Blackford gently reminded her that the night before he turned himself in to the Justice Department ten days ago she had pledged not to argue that line again, for the sake of domestic tranquility. “To tell the truth,” he said, “I don't particularly mind that the whole subject of covert activity is coming up a month or so before Blanton files his report. A few weeks ago I'd have predicted his no-covert-activity bill would sail through Congress. I'm not so sure anymore. What we need is a little friendly nudge from the White House. All the right arguments are being laid out, though of course the case could be made stronger if we could actually talk history, and talk about the uses of covert activity right now. But anyway, it gives me something to do, watching it all.
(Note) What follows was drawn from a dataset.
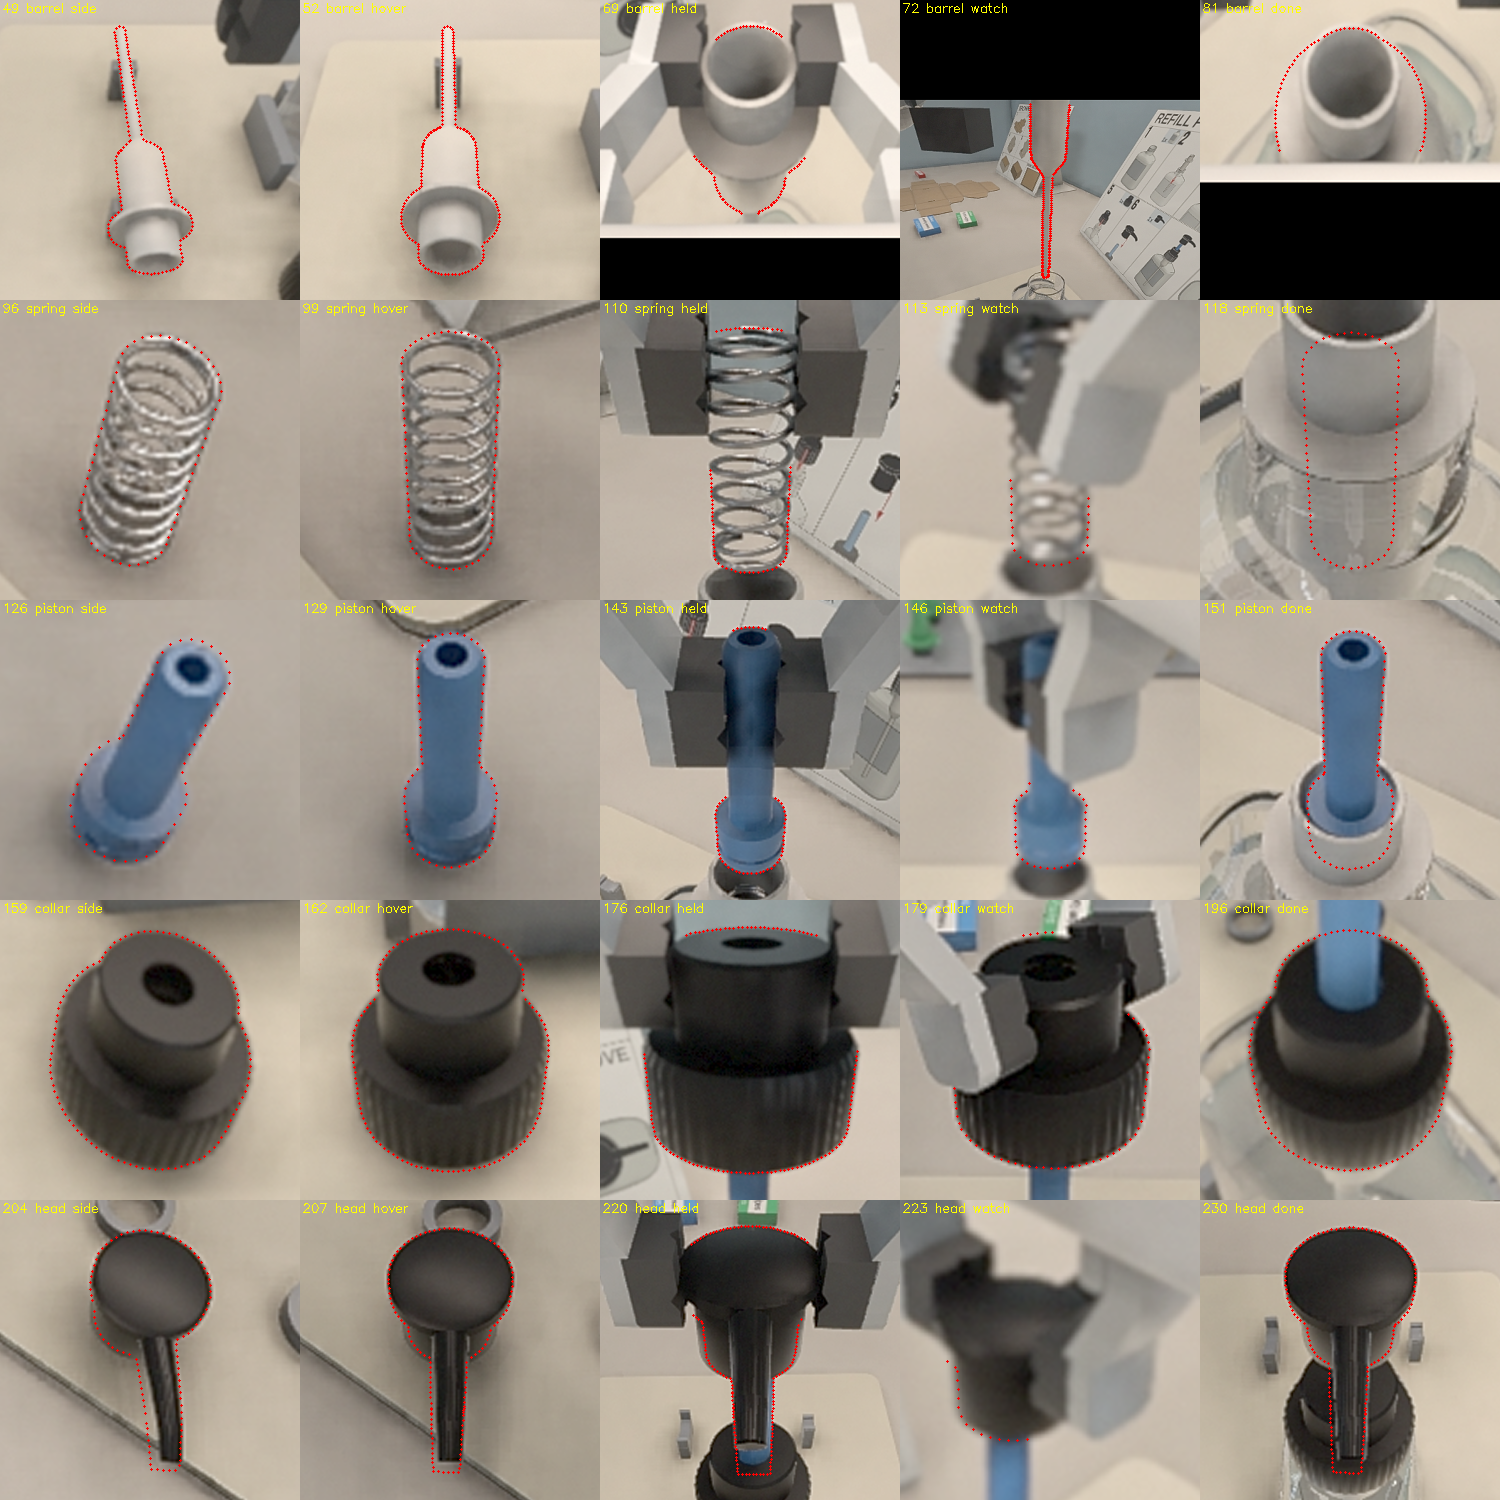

I don't have much to do except read the papers and watch television. If I'm in here another week I'm going to end up reading Norman Mailer's novel on the CIA.”

“And doing your push-ups?”

“And doing my push-ups. I do those, and I say my prayers, and I miss you desperately, and might even reread Jane Austen. By the way, Sally, does anybody ever confess to just plain ‘reading' Jane Austen? I know only people who ‘reread' Jane Austen. Goodbye, darling. They're waving me away from the phone. I'll call tomorrow.”